Insurers had said that if they had lost the case, it would add as much as $3 billion a year to their payouts in auto accidents and other personal injury cases. Plaintiffs' attorneys would have been entitled to about a third of that amount.

The case stemmed from a San Diego County collision in which Rebecca Howell was injured by a truck, driven by an employee of Hamilton Meats, which was making an illegal u-turn. Her medical bills totaled $190,000 but her health insurer settled the bills for $59,691 and the question was whether she would receive the full $190,000 from Hamilton's insurer.

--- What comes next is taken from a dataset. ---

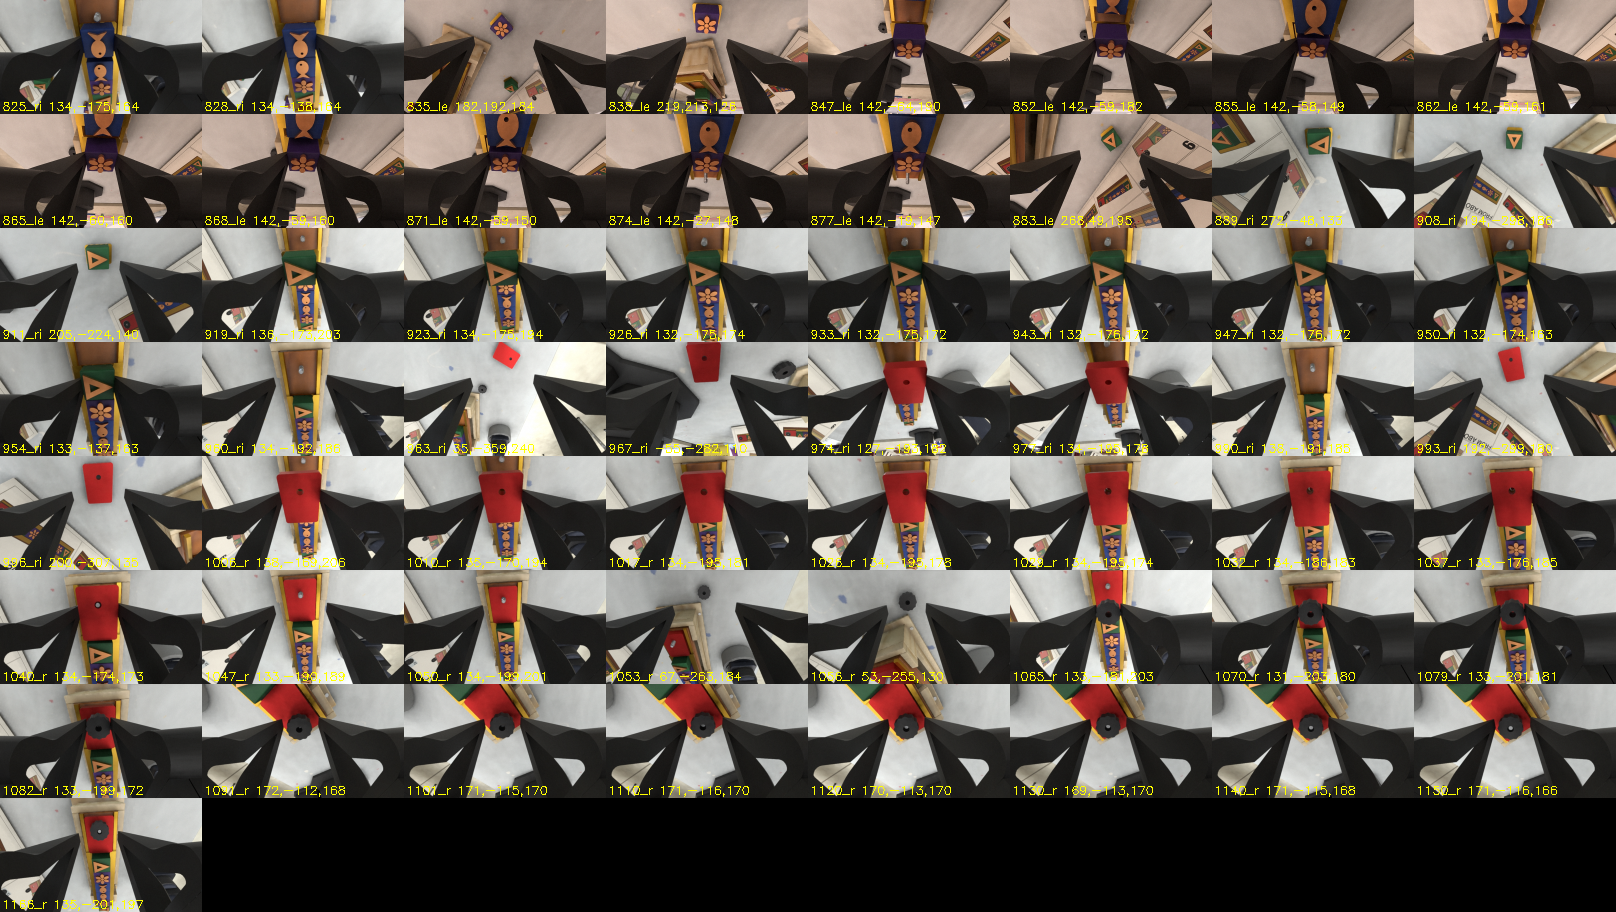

Hamilton won at the trial level but lost at the appellate level. The case went to the state Supreme Court along with several other appellate decisions on the same issue, one of which was authored by Chief Justice Tani Cantil-Sakauye before her elevation last year to the Supreme Court.

However, Cantil-Sakauye in effect reversed herself by voting with five other justices that the payout should be limited to $59,691.

Joan Klein, an appellate court justice sitting on the Supreme Court for the Howell case, was the lone dissenter in Thursday's ruling. She agreed that the $190,000 was too much, but said the trial court should be empowered to decide what the proper amount should be.